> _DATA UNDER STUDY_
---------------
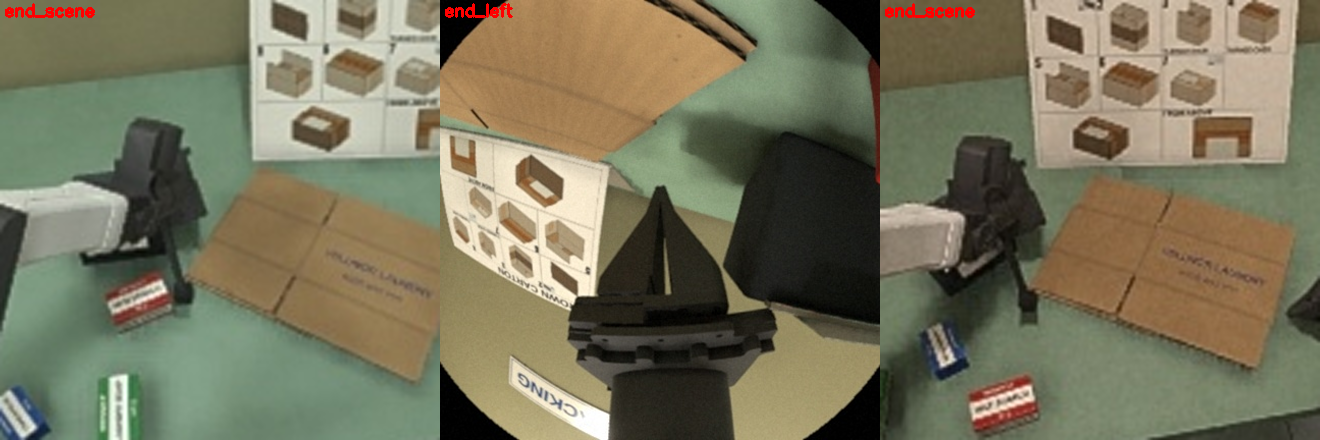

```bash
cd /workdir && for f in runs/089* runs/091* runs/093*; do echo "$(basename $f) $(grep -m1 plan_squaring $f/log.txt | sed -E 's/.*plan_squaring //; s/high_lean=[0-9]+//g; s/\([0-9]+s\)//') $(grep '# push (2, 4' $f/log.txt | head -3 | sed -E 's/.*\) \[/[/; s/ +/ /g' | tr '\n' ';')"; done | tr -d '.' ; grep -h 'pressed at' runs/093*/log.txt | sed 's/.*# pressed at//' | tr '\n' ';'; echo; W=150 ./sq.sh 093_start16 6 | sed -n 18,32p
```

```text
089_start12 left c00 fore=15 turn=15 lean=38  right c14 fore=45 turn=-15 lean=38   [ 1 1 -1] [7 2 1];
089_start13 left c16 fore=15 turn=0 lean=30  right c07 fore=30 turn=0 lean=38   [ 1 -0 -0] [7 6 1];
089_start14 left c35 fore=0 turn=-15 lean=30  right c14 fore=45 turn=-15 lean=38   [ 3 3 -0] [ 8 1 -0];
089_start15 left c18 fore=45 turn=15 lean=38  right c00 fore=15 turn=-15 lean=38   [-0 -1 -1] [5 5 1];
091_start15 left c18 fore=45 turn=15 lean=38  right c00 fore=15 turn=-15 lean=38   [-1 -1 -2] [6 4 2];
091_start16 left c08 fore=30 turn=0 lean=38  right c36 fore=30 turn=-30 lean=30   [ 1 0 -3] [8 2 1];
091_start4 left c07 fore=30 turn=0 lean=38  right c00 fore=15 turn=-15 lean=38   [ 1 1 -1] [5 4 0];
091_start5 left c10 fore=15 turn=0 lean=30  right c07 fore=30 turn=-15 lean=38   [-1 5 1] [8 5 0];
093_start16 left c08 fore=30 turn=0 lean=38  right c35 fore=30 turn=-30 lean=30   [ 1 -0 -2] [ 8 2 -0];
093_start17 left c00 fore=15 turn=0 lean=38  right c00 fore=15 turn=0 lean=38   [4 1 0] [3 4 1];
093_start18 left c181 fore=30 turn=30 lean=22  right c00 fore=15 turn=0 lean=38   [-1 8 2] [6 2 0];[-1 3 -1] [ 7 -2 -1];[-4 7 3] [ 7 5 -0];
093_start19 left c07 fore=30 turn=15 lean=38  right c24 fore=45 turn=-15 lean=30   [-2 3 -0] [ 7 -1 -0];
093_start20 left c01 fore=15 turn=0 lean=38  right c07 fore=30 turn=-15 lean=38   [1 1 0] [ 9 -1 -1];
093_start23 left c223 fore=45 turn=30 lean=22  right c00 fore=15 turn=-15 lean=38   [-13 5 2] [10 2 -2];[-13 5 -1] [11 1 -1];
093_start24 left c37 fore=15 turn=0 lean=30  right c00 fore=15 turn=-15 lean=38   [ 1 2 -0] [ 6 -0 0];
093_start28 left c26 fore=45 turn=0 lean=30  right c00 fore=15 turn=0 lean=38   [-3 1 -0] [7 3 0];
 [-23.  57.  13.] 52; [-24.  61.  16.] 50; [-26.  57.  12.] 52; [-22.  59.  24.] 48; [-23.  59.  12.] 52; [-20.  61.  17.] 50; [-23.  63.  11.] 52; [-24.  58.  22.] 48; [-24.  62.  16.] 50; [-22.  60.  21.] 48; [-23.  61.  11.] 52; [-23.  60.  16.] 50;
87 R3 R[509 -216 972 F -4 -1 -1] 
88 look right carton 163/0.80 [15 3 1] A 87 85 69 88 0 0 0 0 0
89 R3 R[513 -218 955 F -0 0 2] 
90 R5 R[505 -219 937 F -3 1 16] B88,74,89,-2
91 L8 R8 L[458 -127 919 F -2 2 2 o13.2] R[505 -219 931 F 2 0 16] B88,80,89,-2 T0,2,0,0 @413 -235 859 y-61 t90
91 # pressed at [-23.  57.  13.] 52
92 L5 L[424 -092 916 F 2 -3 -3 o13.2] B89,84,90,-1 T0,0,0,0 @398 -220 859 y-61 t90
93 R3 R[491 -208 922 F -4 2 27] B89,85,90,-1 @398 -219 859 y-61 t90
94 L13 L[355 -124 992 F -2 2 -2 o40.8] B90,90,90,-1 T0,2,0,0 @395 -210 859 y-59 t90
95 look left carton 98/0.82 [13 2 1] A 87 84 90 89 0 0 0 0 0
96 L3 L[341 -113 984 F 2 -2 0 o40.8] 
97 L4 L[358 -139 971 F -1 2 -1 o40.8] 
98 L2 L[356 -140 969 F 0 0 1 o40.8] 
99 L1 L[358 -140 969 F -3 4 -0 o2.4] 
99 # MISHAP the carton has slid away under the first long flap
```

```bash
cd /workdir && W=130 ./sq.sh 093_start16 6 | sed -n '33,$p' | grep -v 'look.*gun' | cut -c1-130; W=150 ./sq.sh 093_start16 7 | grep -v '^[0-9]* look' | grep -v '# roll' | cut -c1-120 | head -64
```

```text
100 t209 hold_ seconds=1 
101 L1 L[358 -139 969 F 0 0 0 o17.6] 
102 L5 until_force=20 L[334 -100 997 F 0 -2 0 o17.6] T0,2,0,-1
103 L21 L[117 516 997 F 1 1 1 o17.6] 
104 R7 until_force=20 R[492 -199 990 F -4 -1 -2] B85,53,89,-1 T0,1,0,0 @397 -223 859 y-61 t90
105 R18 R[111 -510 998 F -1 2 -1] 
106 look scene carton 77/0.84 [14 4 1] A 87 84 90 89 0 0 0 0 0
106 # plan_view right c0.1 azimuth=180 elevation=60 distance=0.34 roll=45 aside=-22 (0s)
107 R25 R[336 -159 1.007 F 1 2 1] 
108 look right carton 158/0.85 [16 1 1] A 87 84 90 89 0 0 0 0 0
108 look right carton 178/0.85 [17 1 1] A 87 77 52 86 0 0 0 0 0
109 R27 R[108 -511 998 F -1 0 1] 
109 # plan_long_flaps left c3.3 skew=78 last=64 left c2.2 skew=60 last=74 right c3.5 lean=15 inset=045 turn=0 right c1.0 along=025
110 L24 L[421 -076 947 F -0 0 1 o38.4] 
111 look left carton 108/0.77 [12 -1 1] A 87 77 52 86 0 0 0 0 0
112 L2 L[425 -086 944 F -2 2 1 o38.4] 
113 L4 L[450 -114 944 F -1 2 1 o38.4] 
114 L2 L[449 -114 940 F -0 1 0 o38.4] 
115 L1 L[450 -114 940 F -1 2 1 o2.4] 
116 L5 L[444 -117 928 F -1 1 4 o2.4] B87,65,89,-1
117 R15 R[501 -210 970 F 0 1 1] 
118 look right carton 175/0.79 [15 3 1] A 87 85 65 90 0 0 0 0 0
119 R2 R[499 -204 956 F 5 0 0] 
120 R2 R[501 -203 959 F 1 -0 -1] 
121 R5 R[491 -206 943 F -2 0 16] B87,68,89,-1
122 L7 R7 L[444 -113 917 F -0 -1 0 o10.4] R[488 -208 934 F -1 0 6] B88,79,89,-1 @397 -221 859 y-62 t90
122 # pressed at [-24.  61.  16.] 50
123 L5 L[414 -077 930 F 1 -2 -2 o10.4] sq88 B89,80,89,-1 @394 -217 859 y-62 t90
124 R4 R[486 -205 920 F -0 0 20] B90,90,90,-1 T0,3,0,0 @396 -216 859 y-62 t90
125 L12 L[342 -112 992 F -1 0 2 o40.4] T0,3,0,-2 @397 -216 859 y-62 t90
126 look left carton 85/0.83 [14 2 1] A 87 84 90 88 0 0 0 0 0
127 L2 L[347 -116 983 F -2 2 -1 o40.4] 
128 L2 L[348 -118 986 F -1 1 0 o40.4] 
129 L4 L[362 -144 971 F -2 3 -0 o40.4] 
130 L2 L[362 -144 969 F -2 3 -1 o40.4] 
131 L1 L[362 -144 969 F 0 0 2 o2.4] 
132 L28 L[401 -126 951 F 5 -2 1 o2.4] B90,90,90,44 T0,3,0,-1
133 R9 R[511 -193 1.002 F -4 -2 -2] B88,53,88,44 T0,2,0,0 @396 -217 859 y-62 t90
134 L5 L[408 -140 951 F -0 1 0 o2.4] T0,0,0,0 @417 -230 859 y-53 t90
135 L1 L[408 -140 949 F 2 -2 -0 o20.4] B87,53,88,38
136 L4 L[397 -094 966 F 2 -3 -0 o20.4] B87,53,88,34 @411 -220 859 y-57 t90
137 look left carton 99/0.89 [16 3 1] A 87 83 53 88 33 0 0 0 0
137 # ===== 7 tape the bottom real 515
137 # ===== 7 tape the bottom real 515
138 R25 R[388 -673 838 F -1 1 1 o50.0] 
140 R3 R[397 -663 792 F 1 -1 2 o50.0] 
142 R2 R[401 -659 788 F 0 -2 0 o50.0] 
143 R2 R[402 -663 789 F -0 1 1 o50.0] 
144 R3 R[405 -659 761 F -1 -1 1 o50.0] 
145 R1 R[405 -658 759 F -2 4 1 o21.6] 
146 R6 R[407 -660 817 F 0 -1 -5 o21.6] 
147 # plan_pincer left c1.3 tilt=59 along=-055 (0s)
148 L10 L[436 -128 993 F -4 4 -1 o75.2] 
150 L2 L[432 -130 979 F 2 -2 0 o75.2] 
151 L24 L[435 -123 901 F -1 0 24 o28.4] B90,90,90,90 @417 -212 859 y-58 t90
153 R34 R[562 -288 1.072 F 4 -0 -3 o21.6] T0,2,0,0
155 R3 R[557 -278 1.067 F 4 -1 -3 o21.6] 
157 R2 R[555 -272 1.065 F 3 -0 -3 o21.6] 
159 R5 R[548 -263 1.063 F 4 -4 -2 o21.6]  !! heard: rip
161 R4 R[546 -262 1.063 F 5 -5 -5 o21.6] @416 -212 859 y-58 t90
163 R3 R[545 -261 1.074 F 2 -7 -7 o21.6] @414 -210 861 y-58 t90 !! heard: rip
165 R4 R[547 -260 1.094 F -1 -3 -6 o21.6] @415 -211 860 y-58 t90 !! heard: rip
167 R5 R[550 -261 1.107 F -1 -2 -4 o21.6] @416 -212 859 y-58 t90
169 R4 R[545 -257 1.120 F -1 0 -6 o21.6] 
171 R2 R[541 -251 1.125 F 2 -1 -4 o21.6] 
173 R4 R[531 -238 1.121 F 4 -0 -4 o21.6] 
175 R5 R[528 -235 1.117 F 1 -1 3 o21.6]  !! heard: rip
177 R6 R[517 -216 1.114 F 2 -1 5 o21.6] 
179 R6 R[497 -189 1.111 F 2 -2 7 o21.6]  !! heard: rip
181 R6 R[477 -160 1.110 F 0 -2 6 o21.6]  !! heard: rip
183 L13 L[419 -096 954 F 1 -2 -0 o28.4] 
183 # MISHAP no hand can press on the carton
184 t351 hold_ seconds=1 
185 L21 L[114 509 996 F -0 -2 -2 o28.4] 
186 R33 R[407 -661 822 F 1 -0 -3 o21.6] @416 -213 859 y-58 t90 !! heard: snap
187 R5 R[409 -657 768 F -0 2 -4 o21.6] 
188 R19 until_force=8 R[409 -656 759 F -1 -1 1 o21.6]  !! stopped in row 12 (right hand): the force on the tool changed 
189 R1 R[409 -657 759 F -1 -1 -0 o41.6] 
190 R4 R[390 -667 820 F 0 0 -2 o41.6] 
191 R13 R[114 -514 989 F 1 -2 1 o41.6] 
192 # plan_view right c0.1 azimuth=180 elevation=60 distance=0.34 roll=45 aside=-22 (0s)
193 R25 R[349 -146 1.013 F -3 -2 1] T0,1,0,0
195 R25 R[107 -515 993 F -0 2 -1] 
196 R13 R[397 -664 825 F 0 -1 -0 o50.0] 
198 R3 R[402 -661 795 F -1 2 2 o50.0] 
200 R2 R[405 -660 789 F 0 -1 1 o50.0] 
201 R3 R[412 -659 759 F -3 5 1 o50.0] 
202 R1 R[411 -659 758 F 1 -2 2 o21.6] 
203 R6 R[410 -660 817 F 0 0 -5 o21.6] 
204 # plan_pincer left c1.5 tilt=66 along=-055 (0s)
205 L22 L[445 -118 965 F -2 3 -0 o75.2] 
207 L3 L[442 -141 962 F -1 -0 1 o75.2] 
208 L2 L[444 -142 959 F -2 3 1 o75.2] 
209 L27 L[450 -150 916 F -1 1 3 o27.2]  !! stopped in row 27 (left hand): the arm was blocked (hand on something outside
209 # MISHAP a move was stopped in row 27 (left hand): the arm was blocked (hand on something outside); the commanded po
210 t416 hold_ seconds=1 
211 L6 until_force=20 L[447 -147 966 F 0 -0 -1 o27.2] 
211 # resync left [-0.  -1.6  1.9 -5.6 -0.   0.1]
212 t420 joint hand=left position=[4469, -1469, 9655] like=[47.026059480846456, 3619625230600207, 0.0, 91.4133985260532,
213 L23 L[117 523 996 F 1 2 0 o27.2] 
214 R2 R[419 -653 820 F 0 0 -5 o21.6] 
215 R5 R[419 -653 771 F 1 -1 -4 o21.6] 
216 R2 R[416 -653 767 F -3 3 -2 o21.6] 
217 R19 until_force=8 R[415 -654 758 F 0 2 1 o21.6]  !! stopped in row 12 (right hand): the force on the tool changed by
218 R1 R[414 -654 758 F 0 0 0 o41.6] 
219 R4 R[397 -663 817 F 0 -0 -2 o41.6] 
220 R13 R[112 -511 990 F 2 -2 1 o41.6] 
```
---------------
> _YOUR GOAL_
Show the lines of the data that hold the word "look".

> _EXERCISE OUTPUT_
88 look right carton 163/0.80 [15 3 1] A 87 85 69 88 0 0 0 0 0
95 look left carton 98/0.82 [13 2 1] A 87 84 90 89 0 0 0 0 0
cd /workdir && W=130 ./sq.sh 093_start16 6 | sed -n '33,$p' | grep -v 'look.*gun' | cut -c1-130; W=150 ./sq.sh 093_start16 7 | grep -v '^[0-9]* look' | grep -v '# roll' | cut -c1-120 | head -64
106 look scene carton 77/0.84 [14 4 1] A 87 84 90 89 0 0 0 0 0
108 look right carton 158/0.85 [16 1 1] A 87 84 90 89 0 0 0 0 0
108 look right carton 178/0.85 [17 1 1] A 87 77 52 86 0 0 0 0 0
111 look left carton 108/0.77 [12 -1 1] A 87 77 52 86 0 0 0 0 0
118 look right carton 175/0.79 [15 3 1] A 87 85 65 90 0 0 0 0 0
126 look left carton 85/0.83 [14 2 1] A 87 84 90 88 0 0 0 0 0
137 look left carton 99/0.89 [16 3 1] A 87 83 53 88 33 0 0 0 0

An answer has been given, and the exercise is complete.